Первое издание Великой депрессии породило фашизм и мировую войну, но оно также породило народные фронты, революцию в Испании, антиколониальные выступления в Индии и массовый подъем левого движения, которое поставило под вопрос само существование капитализма. Разумеется, сталинский СССР вместе с западной социал-демократией серьезно способствовали тому, чтобы этот кризис, в конце концов, нашел себе реформистское, а не революционное разрешение. Но сегодня уже нет ни Советского Союза, ни социал-демократии в том смысле, в каком она существовала на протяжении большей части ХХ века (исторические названия партий говорят об их политике не больше, чем древние племенные имена Бельгии, Иберии или Венеции об их сегодняшнем населении).
Отсутствие вменяемой левой альтернативы - тоже одно из последствий многолетнего невнимания к историческим урокам. Неготовность общества к кризису на всех уровнях гарантирует, что он будет затяжным и мучительным. И призраки прошлого получат достаточно шансов, чтобы материализоваться.
И, увы, шансов увидеть колонны нацистских штурмовиков, марширующих по улицам европейских (и российских) городов, куда больше, чем надежд на то, что мы в один прекрасный день обнаружим Кинг Конга, вновь карабкающегося по этажам Эмпайр стейт билдинг.
Антиуспех
Питер де Хоох. Голландская семья. Ок. 1660
Английское словечко «лузер», традиционно переводившееся на русский язык как «неудачник», в 1990-е годы неожиданно превратилось в один из главных идеологических символов эпохи. Таковым оно, несмотря на некоторые колебания конъюнктуры, оставалось и в следующее десятилетие, быть может для того, чтобы окончательно утратить заложенный в него идеологический смысл на фоне кризисных потрясений, наступивших в 2008 году.
Появление нового слова всегда отражает новые явления. И если у нас был в очередной раз востребован иностранный термин, то именно потому, что с обществом происходило нечто непривычное, не описываемое нашей традиционной речью. Другое дело, что в отечественной реальности английское слово приобрело новый смысл, лишь частично совпадающий с тем, который оно имело в собственном языке.
Смысл термина был сугубо и принципиально идеологическим. И, как ни парадоксально, относился он не столько к тем, кто в ходе реформ 1990-х годов проиграл, потерпел неудачу, а напротив, скорее отражал мироощущение победителей. Или, вернее, тех, кто на данный конкретный момент мнил себя победителями.

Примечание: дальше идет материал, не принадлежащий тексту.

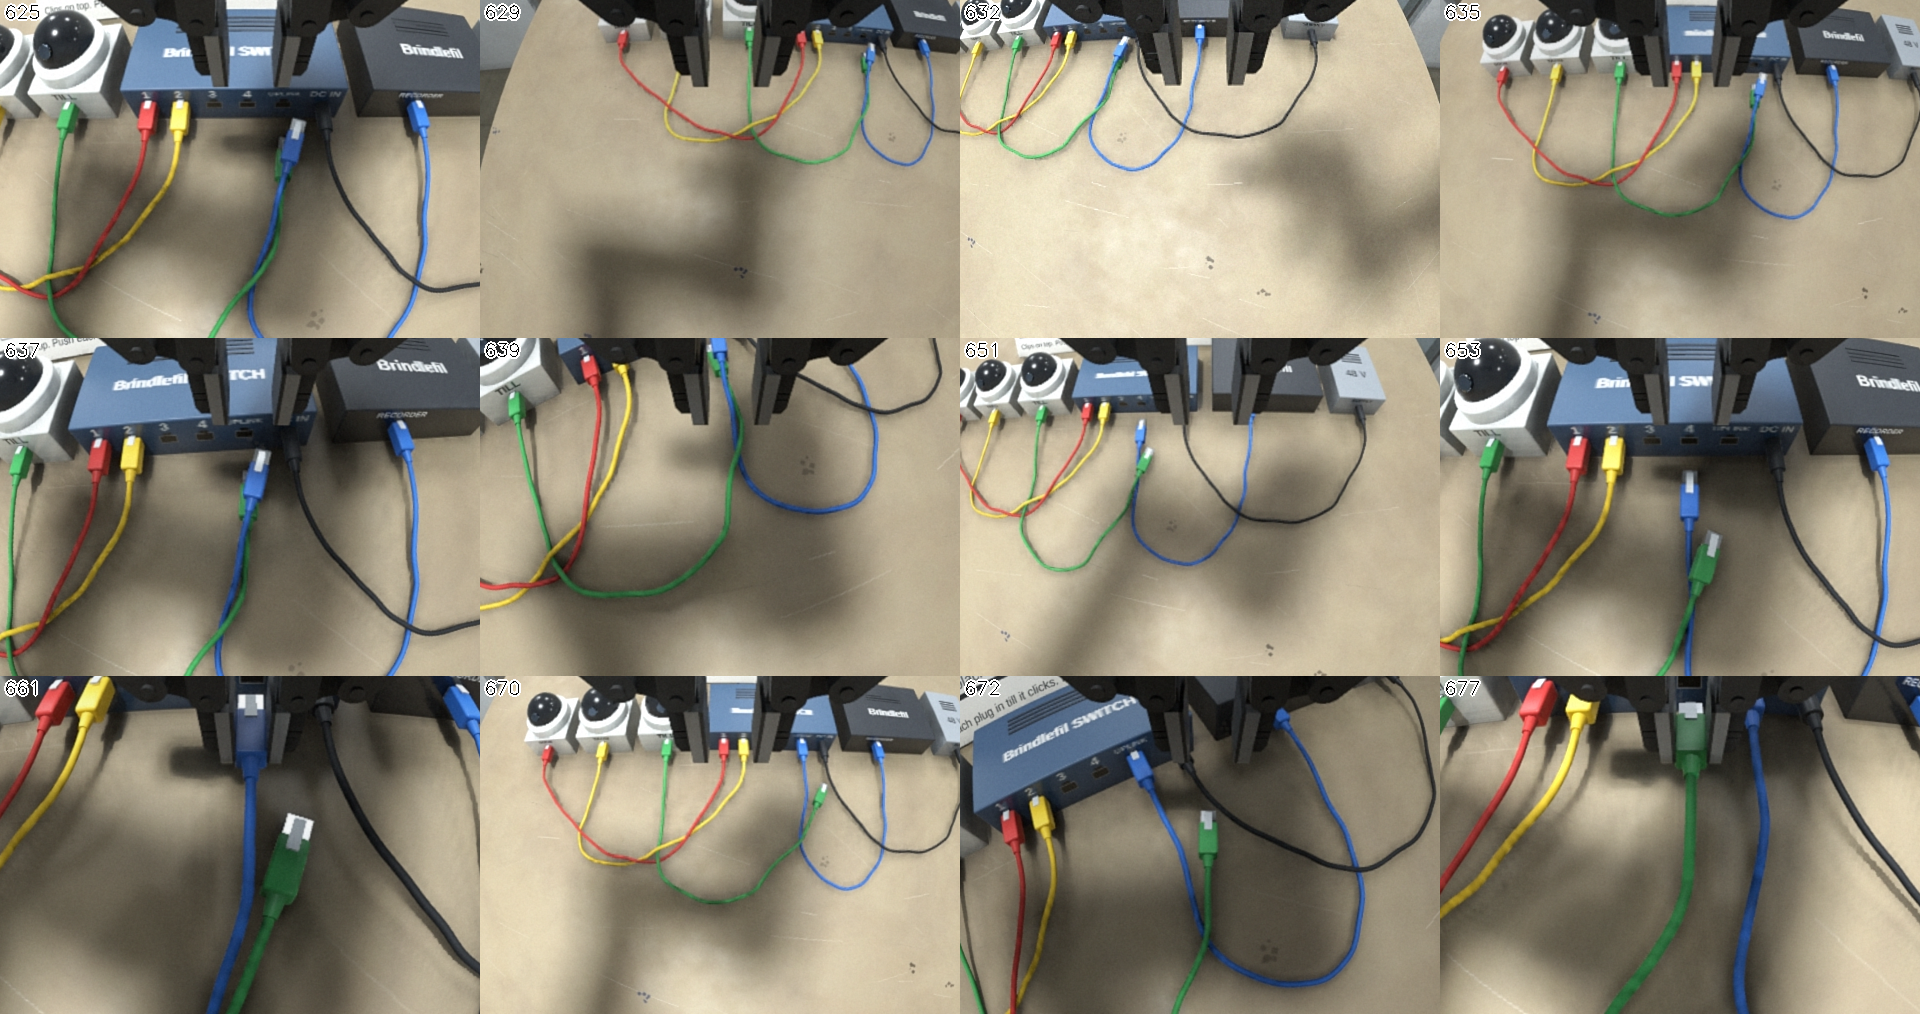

Задача состояла не в том, чтобы описать поражение, а в том, чтобы морально, культурно и психологически обосновать победу. Эта победа, успех, материальное торжество должно было не просто утвердить себя, но и доказать свою закономерность, необходимость и правильность. И именно здесь возникала проблема: критерии успеха, принятые обществом 1990-х годов, разительно не совпадали не только с прежней советской системой ценностей, но и с традиционными представлениями, существовавшими в русской культуре. Хуже того, они находились в разительном противоречии с так называемой «протестантской этикой» Запада.
В свое время Макс Вебер очень убедительно показал, что смысл протестантской этики не в восхвалении богатства и успеха любой ценой, а наоборот, в их ограничении, подчинении определенным правилам и требованиям. Именно поэтому успех в протестантской культуре скромен до ханжества, а богатство подчинено неумолимой логике накопления капитала. Это служение капитализму, требующее сдержанности и самоотречения, отнюдь не вызывало сочувствия в постсоветском обществе, воспринимавшем рынок исключительно через призму потребления и наслаждения. С другой стороны, протестантская этика капитализма делает понятия богатства и успеха неотделимыми от понятия труда - нечто глубоко отвратительное и принципиально неприемлемое для новых элит, которые формировали свою идеологию за счет отрицания советских ценностей, тоже ориентированных на решающую роль труда (и, кстати, парадоксальным образом, схожих с «протестантской этикой» Вебера).
Короче, успех должен был оправдываться не трудом, скромностью и воздержанием, а чем-то другим. Например, неудачей других.